ACLU slams Mayor Parker for invoking the organization’s name amid ‘DEI rollback’
Mayor Cherelle L. Parker did not say that her administration worked directly with the ACLU in crafting its contracting policy. The organization still wants to distance itself from it.

The ACLU’s Pennsylvania chapter slammed Philadelphia Mayor Cherelle L. Parker’s administration for invoking the organization’s name during a news conference this week, saying the group was not involved in what its leaders described as the mayor’s “DEI rollback.”
In a blistering statement issued late Wednesday, the ACLU-PA said Parker’s use of the organization’s name during a news conference announcing controversial changes to the city’s contracting policies created “the impression that the city’s decisions were vetted by our constitutional experts and aligned with our values.”
That was not the case, the group said.
“ACLU-PA was not consulted nor involved,” the statement said. “We welcome genuine collaboration with city leadership on policies that advance justice, liberty, and equity, especially for historically marginalized communities. Until such a partnership occurs, we ask that the administration refrain from using our name as a buzzword seal of approval.”
The Parker administration pushed back, with City Solicitor Renee Garcia saying Thursday that officials “were clear” that the administration consulted with an attorney who worked for the city’s outside counsel and who later went to work for the ACLU.
“We didn’t give ‘impressions,’” Garcia said, “we just gave the facts.”
Still, the civil rights group’s distancing from Parker was the latest criticism the mayor faced over her decision to eliminate a decades-old program that aimed to direct a significant portion of the city’s contracting dollars to firms owned by people of color, women, and people with disabilities.
Parker and her administration said the decision was made to align city policies with shifting legal precedent that has threatened affirmative action-style government programs. But critics have said the city preemptively conceded to the conservative legal movement that has sought to dismantle diversity, equity, and inclusion programs across the country.
Parker has said the city’s new system, which will incentivize contracting with businesses considered “small and local,” will ultimately be a more effective and equitable program.
In announcing her decision to make the city’s procurement policies race- and gender-neutral, Parker did not say that her administration worked directly with the ACLU in crafting its policy shift, nor did she mention the organization’s Pennsylvania chapter.
But Parker and members of her administration invoked the group’s name during the Tuesday news conference as they described the timeline of events that led up to the city’s decision to quietly change its policies this fall before announcing them publicly.

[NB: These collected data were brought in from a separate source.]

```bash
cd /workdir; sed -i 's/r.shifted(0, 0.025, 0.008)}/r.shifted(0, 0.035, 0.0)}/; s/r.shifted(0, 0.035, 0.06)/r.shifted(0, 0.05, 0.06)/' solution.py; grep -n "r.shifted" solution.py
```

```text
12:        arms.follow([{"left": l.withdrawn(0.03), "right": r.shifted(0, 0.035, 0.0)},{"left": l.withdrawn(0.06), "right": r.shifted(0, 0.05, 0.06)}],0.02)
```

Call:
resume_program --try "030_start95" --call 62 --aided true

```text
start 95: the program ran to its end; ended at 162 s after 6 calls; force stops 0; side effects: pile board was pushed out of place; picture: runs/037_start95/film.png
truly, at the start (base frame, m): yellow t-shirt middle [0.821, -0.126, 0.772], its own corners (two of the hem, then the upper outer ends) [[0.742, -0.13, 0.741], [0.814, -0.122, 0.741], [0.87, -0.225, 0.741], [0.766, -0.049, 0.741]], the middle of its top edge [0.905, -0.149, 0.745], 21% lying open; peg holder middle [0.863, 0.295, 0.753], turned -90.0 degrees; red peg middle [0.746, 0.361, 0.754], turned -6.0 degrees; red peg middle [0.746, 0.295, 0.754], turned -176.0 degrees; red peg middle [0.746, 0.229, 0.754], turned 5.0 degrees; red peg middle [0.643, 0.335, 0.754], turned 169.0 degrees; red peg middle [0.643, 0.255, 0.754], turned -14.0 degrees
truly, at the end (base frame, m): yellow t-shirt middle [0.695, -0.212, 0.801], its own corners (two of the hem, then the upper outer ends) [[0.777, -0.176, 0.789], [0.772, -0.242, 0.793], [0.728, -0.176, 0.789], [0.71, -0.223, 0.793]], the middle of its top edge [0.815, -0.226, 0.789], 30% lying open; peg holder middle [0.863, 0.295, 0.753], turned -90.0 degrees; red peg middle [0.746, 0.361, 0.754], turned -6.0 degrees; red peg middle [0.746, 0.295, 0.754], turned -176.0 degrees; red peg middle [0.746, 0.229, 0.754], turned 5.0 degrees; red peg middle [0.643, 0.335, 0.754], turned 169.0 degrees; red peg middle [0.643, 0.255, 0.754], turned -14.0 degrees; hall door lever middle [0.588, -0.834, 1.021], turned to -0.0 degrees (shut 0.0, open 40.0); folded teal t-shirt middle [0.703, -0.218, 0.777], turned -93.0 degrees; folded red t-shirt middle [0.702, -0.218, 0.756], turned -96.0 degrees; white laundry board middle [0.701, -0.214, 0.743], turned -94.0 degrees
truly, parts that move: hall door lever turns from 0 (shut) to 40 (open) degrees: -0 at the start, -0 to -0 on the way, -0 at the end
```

» READ MORE: Philadelphia is halting the use of some diversity targets in city contracts as national DEI backlash grows
Garcia said that the administration consulted in June with constitutional law experts, including Carmen Iguina González, who was at the time a Washington-based attorney at Hecker Fink, a law firm. Iguina González is a former clerk to Supreme Court Justice Sonia Sotomayor, considered one of the most liberal jurists on the high court.
About three months after the meeting with city officials, Iguina González became the deputy director for immigration detention at the ACLU’s National Prison Project.
She could not be reached for comment.
» READ MORE: Philly Council president says Mayor Parker was ‘strategic’ in dropping diversity contracting goals
During Tuesday’s news conference, Vanessa Garrett Harley, a deputy mayor and a top aide to Parker, cited the meeting with Iguina González in response to critics who have called the administration’s policy shift “conservative.”
She said Iguina González counseled the city to strike race- and gender-based diversity goals from its contracting policies.
“People [are] saying, ‘Oh, it was a conservative move. It was a conservative way of looking at the law,’” Garrett Harley said. “She had clerked for Justice Sotomayor. She’s currently at the ACLU. So this was not somebody who would have had a conservative mindset.”
Garrett Harley continued: “If we’ve got people on all sides... saying, ‘You have no other choice,’ then we’ve got to pivot and do what we have to do to protect the fiscal responsibility of the City of Philadelphia.”
Later in the news conference, Parker also mentioned the ACLU, saying she was glad the city sought outside an outside opinion from Iguina González.
“I remember that meeting clearly,” Parker said. “And again — although she’s not with the firm, she made the transition and she’s now with the ACLU — I believe in her.”
This week was not the first time the ACLU has been at odds with Parker, a centrist Democrat who ran for mayor in 2023 on a tough-on-crime platform.
The group’s state chapter was critical of her while she campaigned and embraced the use of stop-and-frisk as a valuable policing tactic. The ACLU, which has long contended the practice is racially biased and ineffective, monitored the city’s use of stop-and-frisk for more than a decade.
And once Parker took office last year, Pennsylvania ACLU leaders expressed opposition to parts of her plan to address the open-air drug market in Kensington, including the so-called wellness court, a fast-track court for people accused of minor drug-related offenses.